En om samen te vatten:
Nieuwe richting in de woning-politiek: de volkswoning, grondslag van het toekomende stedenwezen.
Verschijnsel der ‘city-formation’, en samentrekking der onderscheiden verrichtingswijken.
Ontwikkeling van het verkeerswezen: mekanische snelle en betere vervoermiddelen.
Open ruimten: groene verademingsgedeelten, begrip der tuinstad.
En uit al deze stof zien wij den hedendaagschen stedenbouwer aan het werk voor een breed aanpassings- en uitbreidingsplan der grootstad.
Eenerzijds staat hij voor den eisch, om het hart, den historischen kern der stad ter wille van zijne oudheidkundige waarde te eerbiedigen; de neiging tot samentrekking der wijken openbaart hem den levens-rytmus der stad; anderzijds schikt hij de woonwijken waarvan enkele in den vorm van voorsteden en tuinwijken, hij spaart open ruimten, parken en luchtververschingsbronnen uit.
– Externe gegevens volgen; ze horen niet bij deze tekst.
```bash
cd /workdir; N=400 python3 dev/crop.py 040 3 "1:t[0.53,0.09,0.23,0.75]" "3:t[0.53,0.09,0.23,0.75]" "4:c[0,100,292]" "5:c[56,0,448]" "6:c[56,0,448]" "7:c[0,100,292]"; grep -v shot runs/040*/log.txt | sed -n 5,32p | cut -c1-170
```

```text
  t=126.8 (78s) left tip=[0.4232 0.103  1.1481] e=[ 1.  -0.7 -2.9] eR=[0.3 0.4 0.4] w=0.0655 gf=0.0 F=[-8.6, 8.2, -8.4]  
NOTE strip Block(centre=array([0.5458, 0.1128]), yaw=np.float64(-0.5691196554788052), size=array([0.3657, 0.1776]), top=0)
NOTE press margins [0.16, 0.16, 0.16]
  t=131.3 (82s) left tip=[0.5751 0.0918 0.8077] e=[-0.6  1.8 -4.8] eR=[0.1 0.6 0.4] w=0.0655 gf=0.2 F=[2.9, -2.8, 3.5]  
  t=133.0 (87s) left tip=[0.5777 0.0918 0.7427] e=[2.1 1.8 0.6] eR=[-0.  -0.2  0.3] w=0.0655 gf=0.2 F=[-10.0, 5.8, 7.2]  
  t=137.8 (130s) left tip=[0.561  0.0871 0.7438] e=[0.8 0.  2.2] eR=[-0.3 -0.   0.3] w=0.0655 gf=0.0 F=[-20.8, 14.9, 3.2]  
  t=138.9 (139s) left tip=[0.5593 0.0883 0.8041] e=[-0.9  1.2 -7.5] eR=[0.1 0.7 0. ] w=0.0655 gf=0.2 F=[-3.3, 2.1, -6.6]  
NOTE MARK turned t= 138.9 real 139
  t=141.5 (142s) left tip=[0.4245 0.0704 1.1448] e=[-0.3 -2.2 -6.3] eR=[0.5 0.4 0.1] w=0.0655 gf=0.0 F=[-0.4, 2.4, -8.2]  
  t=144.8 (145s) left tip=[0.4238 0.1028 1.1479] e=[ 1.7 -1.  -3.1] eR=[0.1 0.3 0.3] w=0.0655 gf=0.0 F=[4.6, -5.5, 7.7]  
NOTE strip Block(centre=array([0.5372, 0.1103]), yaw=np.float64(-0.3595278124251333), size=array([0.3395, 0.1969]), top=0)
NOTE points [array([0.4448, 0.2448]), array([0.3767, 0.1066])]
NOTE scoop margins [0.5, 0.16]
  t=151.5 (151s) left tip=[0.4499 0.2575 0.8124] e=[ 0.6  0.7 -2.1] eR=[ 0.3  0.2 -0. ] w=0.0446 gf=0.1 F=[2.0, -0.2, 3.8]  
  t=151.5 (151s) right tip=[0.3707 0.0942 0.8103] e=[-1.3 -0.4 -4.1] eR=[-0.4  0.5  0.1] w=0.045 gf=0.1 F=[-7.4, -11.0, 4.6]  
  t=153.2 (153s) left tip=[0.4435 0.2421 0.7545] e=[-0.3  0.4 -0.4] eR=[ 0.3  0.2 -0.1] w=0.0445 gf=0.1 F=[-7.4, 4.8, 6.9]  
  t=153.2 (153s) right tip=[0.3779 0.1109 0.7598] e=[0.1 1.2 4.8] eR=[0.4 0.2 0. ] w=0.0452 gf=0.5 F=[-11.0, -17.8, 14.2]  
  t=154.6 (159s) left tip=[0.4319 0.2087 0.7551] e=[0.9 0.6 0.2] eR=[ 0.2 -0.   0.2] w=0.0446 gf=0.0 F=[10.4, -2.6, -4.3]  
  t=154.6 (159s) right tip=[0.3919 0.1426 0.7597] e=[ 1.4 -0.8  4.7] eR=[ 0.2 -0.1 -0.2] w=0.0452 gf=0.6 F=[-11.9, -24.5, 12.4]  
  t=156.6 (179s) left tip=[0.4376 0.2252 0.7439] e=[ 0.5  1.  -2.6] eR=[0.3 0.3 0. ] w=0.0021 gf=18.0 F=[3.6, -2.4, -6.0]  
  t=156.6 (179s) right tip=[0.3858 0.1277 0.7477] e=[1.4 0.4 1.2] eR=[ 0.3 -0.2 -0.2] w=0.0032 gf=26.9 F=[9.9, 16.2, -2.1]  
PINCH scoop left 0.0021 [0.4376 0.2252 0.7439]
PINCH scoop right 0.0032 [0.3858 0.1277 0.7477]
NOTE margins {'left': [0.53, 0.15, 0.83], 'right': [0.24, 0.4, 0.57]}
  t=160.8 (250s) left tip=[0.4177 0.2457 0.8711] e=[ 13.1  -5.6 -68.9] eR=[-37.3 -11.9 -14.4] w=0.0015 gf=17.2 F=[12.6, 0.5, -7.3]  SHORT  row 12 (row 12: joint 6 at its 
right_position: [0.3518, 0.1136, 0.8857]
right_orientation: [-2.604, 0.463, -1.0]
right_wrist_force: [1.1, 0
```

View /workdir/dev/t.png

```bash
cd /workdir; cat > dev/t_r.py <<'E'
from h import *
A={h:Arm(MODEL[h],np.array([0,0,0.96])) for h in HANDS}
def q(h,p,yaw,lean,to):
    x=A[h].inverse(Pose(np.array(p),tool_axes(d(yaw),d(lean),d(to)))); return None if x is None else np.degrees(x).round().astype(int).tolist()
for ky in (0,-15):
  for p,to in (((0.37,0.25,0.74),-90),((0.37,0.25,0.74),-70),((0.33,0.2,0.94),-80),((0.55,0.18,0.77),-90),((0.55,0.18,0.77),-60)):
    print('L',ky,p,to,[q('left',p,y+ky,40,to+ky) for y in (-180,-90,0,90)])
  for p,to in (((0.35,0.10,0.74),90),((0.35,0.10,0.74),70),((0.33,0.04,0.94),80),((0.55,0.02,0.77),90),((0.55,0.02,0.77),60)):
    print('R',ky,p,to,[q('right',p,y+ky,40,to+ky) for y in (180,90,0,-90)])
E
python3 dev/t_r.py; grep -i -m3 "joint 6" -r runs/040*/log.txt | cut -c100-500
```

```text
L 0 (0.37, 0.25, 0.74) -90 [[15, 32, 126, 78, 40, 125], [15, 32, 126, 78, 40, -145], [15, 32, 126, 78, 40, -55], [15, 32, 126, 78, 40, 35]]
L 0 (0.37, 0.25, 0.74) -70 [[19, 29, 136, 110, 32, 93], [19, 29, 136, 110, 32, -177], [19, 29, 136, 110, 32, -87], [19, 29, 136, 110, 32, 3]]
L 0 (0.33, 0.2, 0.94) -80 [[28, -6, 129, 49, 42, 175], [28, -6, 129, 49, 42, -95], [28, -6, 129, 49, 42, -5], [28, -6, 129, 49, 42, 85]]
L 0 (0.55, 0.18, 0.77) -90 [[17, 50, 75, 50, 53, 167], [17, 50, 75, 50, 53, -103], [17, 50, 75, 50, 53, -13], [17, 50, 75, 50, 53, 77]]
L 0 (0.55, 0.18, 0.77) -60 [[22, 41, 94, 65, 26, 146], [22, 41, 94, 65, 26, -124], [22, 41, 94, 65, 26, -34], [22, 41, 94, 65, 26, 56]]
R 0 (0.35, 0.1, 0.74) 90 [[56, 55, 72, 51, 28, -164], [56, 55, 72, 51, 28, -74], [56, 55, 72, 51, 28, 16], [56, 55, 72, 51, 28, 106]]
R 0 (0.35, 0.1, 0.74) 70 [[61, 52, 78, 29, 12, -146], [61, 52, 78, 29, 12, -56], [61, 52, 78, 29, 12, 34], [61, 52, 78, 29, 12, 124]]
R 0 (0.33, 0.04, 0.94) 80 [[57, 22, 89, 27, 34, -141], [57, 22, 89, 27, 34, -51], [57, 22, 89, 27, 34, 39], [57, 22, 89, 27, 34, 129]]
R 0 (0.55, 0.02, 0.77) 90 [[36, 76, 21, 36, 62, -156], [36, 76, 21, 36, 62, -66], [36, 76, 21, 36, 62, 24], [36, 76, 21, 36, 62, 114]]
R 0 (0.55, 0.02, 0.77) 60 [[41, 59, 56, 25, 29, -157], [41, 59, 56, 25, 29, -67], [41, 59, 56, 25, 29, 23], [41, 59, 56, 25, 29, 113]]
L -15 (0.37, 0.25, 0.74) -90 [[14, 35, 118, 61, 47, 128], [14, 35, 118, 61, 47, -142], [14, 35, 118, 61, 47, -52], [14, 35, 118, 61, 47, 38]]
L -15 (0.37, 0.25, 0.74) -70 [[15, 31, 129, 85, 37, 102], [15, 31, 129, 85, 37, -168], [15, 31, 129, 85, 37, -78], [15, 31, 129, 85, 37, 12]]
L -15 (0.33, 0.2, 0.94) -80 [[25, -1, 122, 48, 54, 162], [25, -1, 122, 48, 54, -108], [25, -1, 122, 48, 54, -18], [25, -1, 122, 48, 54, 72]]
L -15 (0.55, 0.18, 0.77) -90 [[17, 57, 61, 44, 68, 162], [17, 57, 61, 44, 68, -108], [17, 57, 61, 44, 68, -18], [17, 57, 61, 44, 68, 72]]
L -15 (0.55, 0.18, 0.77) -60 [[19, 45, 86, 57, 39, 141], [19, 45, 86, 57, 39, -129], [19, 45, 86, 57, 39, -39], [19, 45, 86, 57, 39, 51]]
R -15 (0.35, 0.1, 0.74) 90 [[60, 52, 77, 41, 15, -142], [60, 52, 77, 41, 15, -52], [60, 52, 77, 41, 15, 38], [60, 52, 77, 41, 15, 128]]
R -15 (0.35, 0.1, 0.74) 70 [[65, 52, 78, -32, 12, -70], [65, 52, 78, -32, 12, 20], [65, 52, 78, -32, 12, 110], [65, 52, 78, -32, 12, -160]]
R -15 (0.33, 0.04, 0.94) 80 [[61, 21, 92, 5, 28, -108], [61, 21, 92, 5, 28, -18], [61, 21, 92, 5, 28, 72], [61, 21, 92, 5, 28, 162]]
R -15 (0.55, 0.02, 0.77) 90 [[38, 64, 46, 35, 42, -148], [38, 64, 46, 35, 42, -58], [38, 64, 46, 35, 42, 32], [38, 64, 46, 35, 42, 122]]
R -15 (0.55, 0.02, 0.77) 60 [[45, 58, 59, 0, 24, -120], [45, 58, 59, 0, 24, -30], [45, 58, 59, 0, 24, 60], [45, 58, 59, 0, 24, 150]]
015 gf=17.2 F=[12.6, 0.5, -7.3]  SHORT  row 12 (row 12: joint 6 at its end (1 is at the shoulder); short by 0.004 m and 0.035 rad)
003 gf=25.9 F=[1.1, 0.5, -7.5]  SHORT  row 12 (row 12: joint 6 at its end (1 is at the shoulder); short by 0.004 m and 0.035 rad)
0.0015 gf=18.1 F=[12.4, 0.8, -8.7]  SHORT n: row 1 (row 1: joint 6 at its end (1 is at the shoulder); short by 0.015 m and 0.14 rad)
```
Al deze samenstellende elementen, onderling door de wegenis in al hare vormen verbonden, zijn het wijdsche verrichtingsschema, het ontzagelijke aderen- en verkeersstelsel, waaruit het genie van den stedenbouwer de gerytmesrde rangschikking moet afleiden, die hij met esthetische harmonie zal te bekleeden hebben.
Bekend met de historische wet der stedenontwikkeling, en doorgedrongen van den terugslag der geografische invloeden op de bestaande of mogelijk komende toestanden, tevens vol eerbied voor de archeologische overblijfselen, en met aandacht den aderslag van het stadsleven volgend, voelt hij de harmonische verbinding tusschen al deze factoren, en hij stelt uit deze elementen op: de wijk, het woningblok, de open ruimte, het monument en het zelfstandig gebouw, en ten slotte de wegenis, die er de levenszenuw van uitmaakt, het rytmische geheel, het stadsgeheel, die den geest bevredigen en den steun eener hoogstaande esthetiek daarstellen.
De gedachte dezer groote stadsgeheelen is zoo oud als het stedenwezen zelf.
Alle beroemde steden der oudheid hebben nagenoeg volkomen deze regelmatige stadseenheid verwezenlijkt.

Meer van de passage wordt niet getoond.